[image-1]Mark this day on your calendar. I don’t care how you do it. With a pencil or a pen or the rainbow blood of a unicorn. Just do it. Right now.
Today is an important day in history, one that will have a profound affect on our great nation’s future. Today is the day that Lindsey Graham realized that Vladimir Putin is dick.
Forget the times that Putin installed a puppet president. Forget the times Vlad the Barrel-Chested Badass poisoned an anti-Russian candidate in a neighboring country. Forget the times that Pootie Poot jailed journalists and opposition leaders. None of that matters to Sen. Ham Biscuits. Nope.
See, Linds is upset because the Russian leader granted asylum to Edward Snowden, our own little flashdrive Benedict Arnold, and the South Carolina senator is all angried up about it. The Associated Press reports:
… U.S. Sen. Lindsey Graham, R-S.C. and one of Snowden’s fiercest critics, blasted Russia for agreeing to harbor him.
“If these reports are accurate, Americans in Washington should consider this a game changer in our relationship with Russia,” Graham said in a statement. “Mr. Snowden has been charged with serious crimes and has put American lives at risk at home and abroad.”
Graham said the Russian government’s decision “could not be more provocative and is a sign of Vladimir Putin’s clear lack of respect for President Obama.” He called for Congress and Obama “to make it clear to the Russian government that this provocative step in granting Snowden asylum will be met with a firm response.”
A firm response? Hmm. Exactly what are you suggesting Lindsey? Are we talking about a thorough tongue lashing, a swift paddling, a savage spell in time-out? Honestly speaking, those options are more likely to elicit a mea culpa from Putin than anything that Graham probably has in mind — like say, a boycott of the 2014 Winter Olympics, a ban on the importation of vodka, or a full-scale ICMB dick wagging dance-off on the global-thermonuclear dance floor. Umph, umph, umph, kaboom.
Of course, that’s not the most asinine response we’ve heard regarding the NSA’s massive domestic spying program. For that we turn to the Wall Street Journal’s Holman W. Jenkins Jr. According to Jenkins, the only real problem with the NSA’s metadata collection is it’s being used by the wrong guys. He believes it should be in the hands of cops and, um, we’re guessing, traffic engineers.
The biggest problem, then, with metadata surveillance may simply be that the wrong agencies are in charge of it. One particular reason why this matters is that the potential of metadata surveillance might actually be quite large but is being squandered by secret agencies whose narrow interest is only looking for terrorists.

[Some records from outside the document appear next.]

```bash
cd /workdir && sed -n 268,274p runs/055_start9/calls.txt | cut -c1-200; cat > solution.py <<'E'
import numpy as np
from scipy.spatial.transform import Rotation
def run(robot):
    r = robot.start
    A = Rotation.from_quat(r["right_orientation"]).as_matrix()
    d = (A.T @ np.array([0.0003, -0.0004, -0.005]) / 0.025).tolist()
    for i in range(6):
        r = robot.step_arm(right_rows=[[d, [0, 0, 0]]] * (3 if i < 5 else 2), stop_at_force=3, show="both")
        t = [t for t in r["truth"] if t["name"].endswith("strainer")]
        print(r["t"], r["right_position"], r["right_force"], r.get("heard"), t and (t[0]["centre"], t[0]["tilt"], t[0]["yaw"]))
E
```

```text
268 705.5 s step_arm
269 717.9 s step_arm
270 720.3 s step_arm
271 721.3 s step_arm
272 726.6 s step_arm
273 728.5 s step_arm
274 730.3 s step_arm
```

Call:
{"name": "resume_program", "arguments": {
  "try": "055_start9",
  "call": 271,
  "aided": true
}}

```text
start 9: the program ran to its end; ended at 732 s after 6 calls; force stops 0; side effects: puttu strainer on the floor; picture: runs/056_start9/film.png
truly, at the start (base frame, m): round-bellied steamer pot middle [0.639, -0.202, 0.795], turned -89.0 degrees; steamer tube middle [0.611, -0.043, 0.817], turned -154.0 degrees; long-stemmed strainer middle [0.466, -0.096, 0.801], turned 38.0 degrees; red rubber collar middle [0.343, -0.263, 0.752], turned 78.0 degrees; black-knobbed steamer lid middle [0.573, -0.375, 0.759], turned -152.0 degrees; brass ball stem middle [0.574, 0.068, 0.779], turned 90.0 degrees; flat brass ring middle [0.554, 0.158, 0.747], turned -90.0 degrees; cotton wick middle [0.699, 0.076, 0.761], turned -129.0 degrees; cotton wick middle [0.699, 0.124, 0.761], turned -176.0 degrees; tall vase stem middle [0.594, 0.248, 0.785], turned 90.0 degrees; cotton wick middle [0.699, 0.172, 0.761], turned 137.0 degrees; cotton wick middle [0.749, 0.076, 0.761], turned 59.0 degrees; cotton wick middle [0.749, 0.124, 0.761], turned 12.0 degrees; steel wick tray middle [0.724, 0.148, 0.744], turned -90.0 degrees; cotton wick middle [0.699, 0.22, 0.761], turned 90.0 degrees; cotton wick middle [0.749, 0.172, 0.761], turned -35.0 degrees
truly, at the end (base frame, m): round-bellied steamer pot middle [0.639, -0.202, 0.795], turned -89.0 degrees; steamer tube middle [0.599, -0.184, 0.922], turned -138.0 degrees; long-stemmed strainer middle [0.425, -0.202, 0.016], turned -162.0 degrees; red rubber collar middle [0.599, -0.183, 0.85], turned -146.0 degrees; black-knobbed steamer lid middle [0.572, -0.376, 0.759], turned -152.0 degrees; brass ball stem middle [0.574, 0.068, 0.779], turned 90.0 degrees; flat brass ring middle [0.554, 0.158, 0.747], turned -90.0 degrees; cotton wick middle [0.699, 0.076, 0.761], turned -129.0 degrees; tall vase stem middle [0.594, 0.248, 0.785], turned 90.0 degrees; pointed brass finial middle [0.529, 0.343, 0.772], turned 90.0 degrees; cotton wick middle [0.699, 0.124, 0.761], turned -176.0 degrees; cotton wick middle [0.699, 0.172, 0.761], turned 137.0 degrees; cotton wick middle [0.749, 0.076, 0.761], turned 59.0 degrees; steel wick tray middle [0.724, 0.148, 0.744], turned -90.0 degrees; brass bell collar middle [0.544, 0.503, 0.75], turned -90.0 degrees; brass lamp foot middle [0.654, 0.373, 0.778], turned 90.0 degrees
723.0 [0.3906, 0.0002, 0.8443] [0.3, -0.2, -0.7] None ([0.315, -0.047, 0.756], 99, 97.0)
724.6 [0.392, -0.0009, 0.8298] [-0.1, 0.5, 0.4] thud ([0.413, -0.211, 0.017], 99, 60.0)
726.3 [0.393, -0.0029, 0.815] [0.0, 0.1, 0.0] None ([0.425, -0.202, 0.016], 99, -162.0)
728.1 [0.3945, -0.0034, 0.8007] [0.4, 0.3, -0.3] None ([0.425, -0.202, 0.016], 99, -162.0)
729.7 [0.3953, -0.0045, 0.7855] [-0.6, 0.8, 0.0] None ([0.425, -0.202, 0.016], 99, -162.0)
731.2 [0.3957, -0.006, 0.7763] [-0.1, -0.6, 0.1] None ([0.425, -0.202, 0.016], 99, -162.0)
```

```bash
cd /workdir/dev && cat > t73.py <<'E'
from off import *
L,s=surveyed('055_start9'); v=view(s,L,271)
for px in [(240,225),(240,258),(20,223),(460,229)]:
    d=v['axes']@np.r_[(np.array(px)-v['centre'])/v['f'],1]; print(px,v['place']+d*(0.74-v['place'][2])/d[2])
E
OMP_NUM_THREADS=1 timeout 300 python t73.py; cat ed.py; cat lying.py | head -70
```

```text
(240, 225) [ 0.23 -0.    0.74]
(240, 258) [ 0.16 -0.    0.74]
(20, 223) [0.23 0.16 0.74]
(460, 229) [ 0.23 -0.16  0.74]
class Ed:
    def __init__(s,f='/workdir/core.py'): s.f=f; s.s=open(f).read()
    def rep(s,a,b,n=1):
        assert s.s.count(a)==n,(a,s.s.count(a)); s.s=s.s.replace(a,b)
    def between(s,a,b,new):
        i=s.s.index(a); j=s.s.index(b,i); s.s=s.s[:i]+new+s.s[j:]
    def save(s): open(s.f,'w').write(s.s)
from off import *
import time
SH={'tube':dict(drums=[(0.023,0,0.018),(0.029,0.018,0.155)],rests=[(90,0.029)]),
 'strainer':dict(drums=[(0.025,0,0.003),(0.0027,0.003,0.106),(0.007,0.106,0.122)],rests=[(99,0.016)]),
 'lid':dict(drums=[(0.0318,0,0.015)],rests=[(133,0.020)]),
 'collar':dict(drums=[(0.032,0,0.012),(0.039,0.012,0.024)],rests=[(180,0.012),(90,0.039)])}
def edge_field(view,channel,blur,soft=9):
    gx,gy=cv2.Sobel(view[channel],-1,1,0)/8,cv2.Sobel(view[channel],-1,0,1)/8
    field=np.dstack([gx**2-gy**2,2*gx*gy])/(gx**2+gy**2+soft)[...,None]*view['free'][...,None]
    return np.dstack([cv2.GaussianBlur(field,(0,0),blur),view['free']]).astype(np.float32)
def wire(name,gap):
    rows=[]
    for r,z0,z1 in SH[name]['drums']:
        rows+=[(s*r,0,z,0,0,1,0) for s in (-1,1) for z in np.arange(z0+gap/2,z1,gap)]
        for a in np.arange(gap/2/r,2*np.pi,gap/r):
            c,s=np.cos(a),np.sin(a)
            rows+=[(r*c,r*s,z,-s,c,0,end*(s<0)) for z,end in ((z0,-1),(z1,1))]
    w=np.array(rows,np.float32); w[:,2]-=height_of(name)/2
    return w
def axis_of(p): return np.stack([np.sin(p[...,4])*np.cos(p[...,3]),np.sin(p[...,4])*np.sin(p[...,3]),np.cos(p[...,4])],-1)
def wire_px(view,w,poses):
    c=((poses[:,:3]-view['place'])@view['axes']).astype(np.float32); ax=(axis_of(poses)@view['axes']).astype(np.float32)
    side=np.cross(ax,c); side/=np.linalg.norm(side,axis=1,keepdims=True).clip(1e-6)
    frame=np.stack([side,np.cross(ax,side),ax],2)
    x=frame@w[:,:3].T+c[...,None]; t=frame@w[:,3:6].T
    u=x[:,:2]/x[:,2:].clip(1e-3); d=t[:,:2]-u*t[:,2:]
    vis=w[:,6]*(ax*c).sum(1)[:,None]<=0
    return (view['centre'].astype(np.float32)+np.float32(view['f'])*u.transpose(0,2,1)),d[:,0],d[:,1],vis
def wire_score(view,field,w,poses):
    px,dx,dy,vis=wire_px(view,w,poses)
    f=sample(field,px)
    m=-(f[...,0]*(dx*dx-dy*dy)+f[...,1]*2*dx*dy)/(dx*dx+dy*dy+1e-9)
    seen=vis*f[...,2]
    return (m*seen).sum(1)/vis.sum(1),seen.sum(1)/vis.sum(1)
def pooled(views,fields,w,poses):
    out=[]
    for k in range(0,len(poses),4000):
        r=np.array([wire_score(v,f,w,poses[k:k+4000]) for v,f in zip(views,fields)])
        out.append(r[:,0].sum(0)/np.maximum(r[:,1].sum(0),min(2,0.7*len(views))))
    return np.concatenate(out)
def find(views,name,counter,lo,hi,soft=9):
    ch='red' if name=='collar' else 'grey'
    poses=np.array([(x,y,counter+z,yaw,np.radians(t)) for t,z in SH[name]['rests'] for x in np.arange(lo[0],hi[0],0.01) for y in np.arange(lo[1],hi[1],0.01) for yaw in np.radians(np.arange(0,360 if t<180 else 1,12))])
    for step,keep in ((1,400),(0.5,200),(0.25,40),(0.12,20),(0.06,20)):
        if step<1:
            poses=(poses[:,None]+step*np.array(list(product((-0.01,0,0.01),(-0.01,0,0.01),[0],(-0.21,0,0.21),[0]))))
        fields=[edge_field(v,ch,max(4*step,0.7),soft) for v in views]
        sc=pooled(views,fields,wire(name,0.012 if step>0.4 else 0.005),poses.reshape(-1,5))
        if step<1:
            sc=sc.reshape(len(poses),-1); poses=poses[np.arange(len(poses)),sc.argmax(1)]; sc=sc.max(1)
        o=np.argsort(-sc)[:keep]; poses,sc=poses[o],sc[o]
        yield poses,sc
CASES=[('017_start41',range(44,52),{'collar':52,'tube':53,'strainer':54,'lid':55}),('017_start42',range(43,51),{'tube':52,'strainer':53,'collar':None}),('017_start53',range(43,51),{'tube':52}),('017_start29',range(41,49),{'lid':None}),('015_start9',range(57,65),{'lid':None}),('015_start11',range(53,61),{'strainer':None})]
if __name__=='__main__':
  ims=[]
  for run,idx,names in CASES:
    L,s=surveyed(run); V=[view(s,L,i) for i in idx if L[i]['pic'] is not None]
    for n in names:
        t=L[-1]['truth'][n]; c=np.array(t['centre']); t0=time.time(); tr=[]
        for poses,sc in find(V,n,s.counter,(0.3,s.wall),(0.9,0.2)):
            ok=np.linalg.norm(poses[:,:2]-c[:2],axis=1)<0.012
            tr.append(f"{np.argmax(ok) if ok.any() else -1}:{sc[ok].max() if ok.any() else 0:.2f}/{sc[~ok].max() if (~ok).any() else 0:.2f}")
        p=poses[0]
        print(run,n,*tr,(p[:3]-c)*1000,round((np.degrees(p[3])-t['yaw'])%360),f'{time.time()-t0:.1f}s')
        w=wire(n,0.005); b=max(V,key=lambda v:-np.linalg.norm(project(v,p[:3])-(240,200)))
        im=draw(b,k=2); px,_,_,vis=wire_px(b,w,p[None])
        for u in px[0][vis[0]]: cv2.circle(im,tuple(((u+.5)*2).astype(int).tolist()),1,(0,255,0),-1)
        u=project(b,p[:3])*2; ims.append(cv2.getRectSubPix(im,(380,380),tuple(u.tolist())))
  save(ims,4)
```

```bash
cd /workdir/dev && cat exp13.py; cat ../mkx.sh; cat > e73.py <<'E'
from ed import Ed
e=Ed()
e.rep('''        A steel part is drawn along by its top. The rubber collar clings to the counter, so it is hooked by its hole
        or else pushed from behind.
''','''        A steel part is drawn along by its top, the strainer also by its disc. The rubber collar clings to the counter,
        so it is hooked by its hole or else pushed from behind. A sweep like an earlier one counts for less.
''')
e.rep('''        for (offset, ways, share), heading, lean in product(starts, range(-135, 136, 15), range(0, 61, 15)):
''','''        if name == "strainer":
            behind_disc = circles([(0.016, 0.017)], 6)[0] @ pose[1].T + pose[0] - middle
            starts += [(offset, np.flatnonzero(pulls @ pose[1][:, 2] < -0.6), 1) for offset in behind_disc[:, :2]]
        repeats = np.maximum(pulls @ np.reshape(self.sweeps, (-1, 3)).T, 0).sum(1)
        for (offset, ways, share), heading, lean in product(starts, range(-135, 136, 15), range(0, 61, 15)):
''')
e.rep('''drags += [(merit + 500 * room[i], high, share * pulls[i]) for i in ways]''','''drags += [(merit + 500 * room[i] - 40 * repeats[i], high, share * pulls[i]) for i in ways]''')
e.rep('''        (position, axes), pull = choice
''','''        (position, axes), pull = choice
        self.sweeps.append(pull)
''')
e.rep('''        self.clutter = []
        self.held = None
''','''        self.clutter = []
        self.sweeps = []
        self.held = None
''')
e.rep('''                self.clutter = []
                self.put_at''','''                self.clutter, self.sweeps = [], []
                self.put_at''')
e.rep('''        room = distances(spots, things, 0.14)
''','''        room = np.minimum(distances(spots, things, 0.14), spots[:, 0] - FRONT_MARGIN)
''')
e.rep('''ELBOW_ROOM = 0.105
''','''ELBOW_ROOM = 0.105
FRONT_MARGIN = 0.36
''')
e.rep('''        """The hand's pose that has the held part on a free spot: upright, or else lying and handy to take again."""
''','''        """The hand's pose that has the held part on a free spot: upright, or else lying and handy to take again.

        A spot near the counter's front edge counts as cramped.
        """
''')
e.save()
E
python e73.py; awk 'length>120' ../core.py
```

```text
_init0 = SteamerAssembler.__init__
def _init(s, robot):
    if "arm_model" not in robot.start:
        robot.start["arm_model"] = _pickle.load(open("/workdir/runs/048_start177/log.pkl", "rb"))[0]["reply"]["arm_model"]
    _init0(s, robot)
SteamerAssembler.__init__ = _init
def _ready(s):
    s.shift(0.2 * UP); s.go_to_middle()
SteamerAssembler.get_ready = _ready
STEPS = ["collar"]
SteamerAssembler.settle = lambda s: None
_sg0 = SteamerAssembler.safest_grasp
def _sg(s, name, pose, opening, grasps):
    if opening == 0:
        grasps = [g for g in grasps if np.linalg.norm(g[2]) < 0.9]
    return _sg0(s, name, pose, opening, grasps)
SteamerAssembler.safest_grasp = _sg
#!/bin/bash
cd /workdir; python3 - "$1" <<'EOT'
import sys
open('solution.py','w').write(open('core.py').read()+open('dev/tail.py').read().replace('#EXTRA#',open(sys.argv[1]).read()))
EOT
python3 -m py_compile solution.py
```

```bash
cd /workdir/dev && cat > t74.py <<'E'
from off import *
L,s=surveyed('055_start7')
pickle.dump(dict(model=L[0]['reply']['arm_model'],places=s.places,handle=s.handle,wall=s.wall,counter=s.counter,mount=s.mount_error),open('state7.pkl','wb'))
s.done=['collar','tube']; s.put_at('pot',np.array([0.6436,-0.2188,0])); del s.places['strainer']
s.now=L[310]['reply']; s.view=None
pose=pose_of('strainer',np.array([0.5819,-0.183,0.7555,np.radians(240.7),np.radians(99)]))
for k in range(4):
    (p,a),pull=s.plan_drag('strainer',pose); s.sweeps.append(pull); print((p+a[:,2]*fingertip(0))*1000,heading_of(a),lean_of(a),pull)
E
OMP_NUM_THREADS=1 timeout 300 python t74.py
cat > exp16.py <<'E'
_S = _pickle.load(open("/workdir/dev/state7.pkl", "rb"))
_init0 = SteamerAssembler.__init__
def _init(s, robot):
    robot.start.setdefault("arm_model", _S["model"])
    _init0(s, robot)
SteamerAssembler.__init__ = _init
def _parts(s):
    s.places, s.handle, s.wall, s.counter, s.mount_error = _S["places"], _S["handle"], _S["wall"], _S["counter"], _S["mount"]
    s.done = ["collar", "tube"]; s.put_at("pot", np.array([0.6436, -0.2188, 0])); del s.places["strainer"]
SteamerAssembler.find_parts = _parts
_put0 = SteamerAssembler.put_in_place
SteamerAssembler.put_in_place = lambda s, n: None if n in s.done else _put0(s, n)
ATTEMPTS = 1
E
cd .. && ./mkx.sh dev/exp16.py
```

Highway serial killers are enough of a problem that the FBI formed a task force devoted to them, its Highway Serial Killers Initiatives. Instead of finding a suspect and trying to tie him to bodies, could metadata help us quickly find suspects based on the locations of bodies?
Could metadata be used to alert us to the troubled recluse who suddenly starts buying guns and ammunition? Could it be used to raise the cost of organized crime, such as drug smuggling or product counterfeiting or identity theft, which obviously requires elements of organization, which means lots of electronic “transactions”? …
Bringing metadata out of the black box would open up new worlds of possibility—from anticipating traffic jams to locating missing persons after a disaster. It would also create an opportunity to make big data more consistent with the constitutional prohibition of unwarranted search and seizure. In the first instance, with the computer withholding identifying details of the individuals involved, any red flag could be examined by a law-enforcement officer to see, based on accumulated experience, whether the indication is of interest.
Call me crazy, but I just don’t think this is a good idea.
Note: As for the NSA PRISM program, this a heckuva lot worse than the government is willing to admit or that most mainstream media outlets are willing to suggest — hint: Uncle Sam ain’t just collecting metadata. Wired magazine first began covering this issue last year and they’ve been all over the federal government’s increasing militarization of the internet and plans to begin collecting and storing even more online domestic data, including email and web searches.